I stepped forward as Ilya handed me the proverbial reins and tapped the bag still slung over my shoulder. “Every team of two will get a mag-tech charge to detonate. We have to set them fast, then hit the assholes before the dust has a chance to settle.”
“Understood?” Ilya asked the team.
When everyone barked out their affirmative, he hit the lights and projected the rough layout of the lair from the USB I’d handed over to him during our quick tour and introductions.
“Excellent.” He clasped his hands behind his back, turning from gang leader into hot professor as he stood beside the projection and addressed his team. “Teams, pick out your point of attack, and we can get this show on the road.”
As murmurs swept across the room, Ilya walked over to my side. An emotion I couldn’t quite place lingered in his brilliant eyes.
“What?” Self-conscious, I shuffled from foot to foot.
“You remind me of someone.” Ilya shrugged. “That’s all.”
That was far from all, though I suspected those depths had nothing to do with me.
So instead of grilling the vampire, I simply asked, “Someone good, I hope?”
The shift in his scent all but confirmed he’d been speaking about someone he cared about.
Loved, maybe.
“Actually,”—his lips stretched into a broad smile—“she’s the kind of person who just might kick my ass once she learns of the sheer epicness of the stunt we’re about to pull.”
I chuckled, but the mirth quickly waned. I lowered my voice so only Ilya could hear. “If things start to go south, get your men out.”
Ilya dipped his chin in agreement, but we both knew it was a lie.
I swept my gaze across the room.
None of the individuals here would willingly flee. A part of me doubted they’d retreat even under orders. Not that Ilya would give them. I should know. The man was as stubborn as a damn Freundenberger.
The only thing I could do was hope that in saving Isa and the killers’ potential future victims, I wasn’t condemning a whole group of supes to a painful death.
23
The mag-tech shield Ilya and I huddled behind rocked under the force of the explosion.
Several more crashes echoed in rapid succession as juiced-up power slammed into the barriers, and I knew that once my ears stopped ringing, there would be sirens wailing in the distance, initiating the countdown before ICRA flooded the scene. With the sheer amount of magic Lena’s nifty little bombs pumped out, there was no chance in all the bloody realms that our first responders would be of the more mundane variety.
I glanced at Ilya, the determination shaping his face mirroring the drive within me.
No more than a second passed between the explosions and the utter obliteration of the multilayered wards. In the blissful absence of pressure, I grabbed Ilya’s warm hand and broke us both down into particles. Our bodies dissolved with minimal effort.

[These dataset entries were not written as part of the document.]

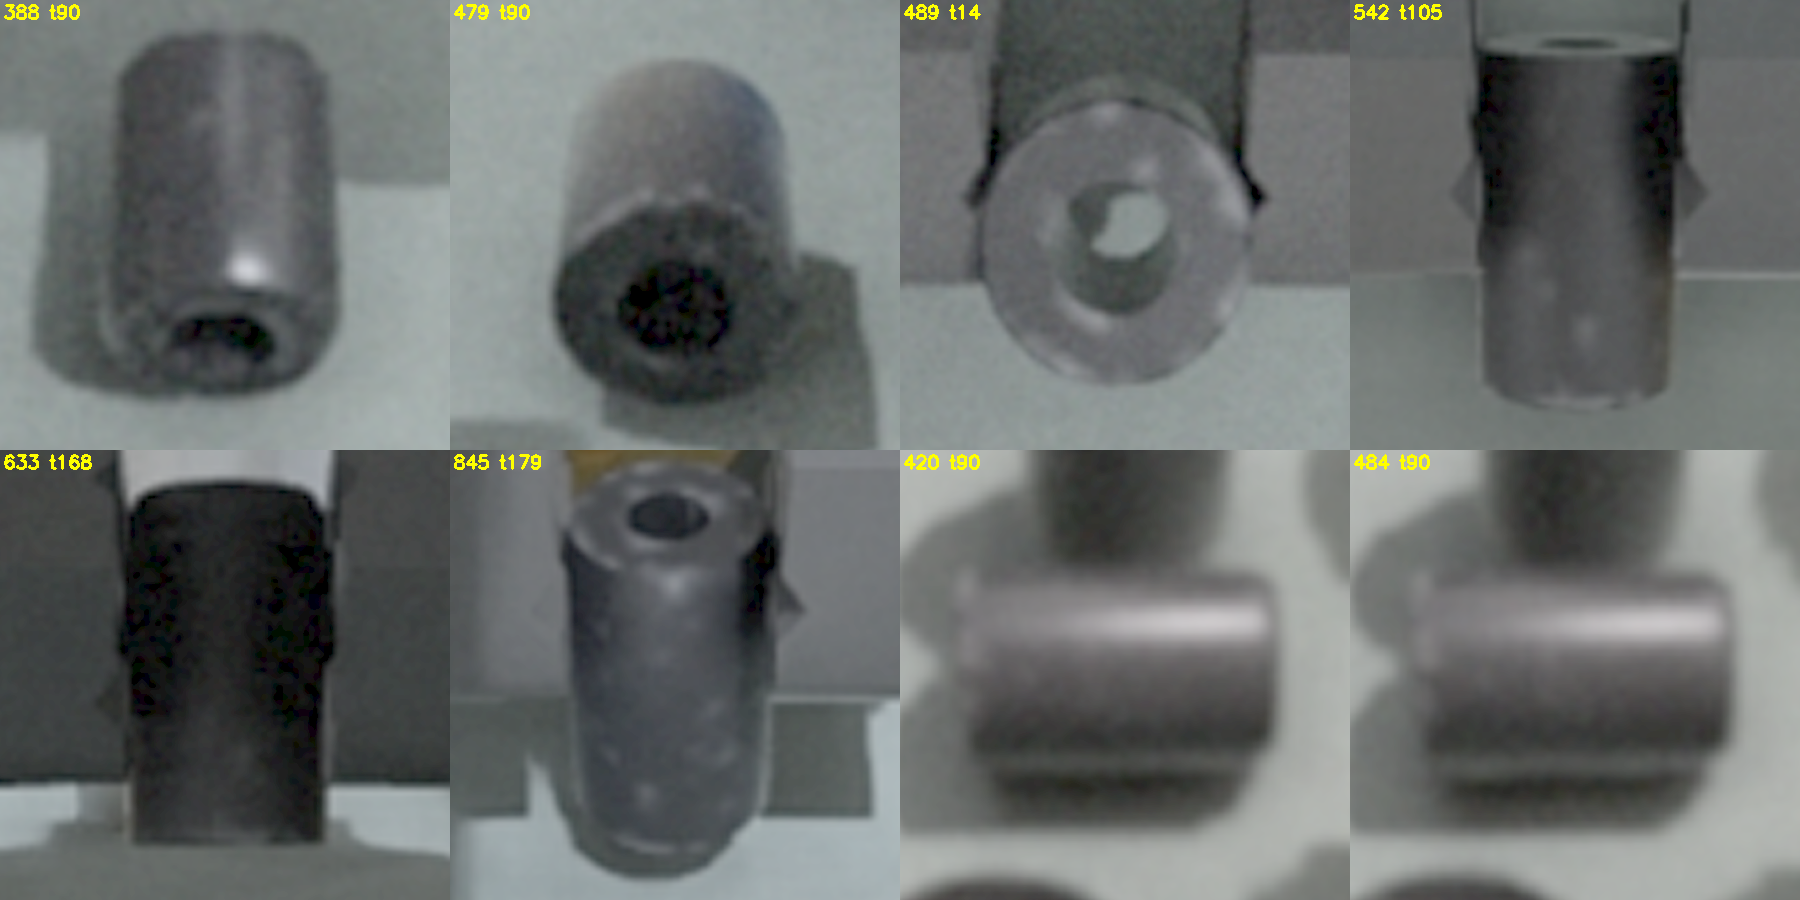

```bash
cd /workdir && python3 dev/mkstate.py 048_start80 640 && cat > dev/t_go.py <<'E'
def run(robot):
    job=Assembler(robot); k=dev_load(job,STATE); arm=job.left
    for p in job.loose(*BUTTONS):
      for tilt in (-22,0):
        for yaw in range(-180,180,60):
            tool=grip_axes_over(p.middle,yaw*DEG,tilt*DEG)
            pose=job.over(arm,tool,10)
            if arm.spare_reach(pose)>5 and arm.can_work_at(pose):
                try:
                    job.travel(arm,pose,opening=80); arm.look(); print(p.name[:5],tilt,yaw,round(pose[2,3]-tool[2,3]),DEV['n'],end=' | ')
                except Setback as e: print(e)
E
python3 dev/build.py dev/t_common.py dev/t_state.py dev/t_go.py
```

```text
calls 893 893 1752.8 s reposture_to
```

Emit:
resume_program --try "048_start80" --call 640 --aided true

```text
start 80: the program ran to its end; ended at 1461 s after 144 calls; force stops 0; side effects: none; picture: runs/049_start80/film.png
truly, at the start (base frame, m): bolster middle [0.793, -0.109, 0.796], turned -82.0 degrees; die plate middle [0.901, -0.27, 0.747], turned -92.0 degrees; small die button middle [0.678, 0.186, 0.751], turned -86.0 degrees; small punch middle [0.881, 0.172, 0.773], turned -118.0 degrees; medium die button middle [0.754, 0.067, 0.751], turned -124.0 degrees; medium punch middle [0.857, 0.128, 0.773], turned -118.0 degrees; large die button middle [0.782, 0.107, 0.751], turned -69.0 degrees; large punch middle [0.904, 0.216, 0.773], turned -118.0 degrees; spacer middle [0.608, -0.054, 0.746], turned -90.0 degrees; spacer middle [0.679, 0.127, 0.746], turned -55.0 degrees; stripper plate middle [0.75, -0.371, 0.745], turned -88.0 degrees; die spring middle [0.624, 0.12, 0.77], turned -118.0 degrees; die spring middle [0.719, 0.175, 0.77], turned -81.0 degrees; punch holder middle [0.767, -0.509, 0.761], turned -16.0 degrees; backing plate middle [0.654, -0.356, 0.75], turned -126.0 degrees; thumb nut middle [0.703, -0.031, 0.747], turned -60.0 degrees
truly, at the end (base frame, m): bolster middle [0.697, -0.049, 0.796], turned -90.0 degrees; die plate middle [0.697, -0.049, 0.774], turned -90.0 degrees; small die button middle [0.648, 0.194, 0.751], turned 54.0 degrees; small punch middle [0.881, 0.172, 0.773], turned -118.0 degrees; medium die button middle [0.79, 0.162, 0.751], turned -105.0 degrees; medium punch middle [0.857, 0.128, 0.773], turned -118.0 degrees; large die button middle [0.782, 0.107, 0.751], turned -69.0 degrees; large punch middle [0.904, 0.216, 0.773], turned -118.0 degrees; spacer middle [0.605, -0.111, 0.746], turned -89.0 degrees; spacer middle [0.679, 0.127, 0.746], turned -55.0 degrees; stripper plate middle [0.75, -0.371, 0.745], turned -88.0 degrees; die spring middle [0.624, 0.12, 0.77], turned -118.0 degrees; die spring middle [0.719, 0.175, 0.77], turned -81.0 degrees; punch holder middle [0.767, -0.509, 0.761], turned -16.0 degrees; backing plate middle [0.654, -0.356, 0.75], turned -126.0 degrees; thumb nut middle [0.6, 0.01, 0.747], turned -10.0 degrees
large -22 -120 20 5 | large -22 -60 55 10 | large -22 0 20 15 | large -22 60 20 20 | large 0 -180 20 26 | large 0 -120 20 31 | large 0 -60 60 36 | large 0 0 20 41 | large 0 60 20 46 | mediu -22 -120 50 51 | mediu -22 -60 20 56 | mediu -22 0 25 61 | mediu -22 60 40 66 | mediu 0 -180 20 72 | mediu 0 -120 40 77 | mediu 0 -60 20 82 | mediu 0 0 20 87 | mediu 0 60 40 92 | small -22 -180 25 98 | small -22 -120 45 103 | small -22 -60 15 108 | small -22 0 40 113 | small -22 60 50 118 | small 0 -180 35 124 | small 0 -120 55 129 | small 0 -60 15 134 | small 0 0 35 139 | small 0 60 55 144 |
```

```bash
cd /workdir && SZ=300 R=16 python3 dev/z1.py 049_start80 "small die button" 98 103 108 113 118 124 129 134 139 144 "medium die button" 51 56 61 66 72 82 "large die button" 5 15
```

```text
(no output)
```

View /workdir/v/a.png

For a split second, I allowed myself to hesitate, become accustomed to my passenger, then swiftly carried us over the fenced lot snaking around the perimeter and towards the squat, old building Kauer’s men had turned into their base. Even in this disembodied state and with the magic pollution saturating the air, the presence of the shrine grazed against my atoms—an inky, oily sensation that made me wonder just how fucking heavy the now-gone wards must have been to keep such emissions contained.
When we reached the midway point, three men rushed out the back entrance of the blocky structure. No demons, thankfully. Ilya and I raced overhead, leaving the trio for those assigned to the perimeter to take down. We swept in through the open door into a sparsely furnished but large antechamber, then veered sharply to the side as another group barreled straight at us.
The image of flies smeared across the windscreen flashed through my mind even when I knew my particles could withstand a person slamming into them. Chances were they’d scatter and regroup around the obstruction long before anything could actually touch them. But until I got more comfortable with this form, improvised experimenting wasn’t high on my list.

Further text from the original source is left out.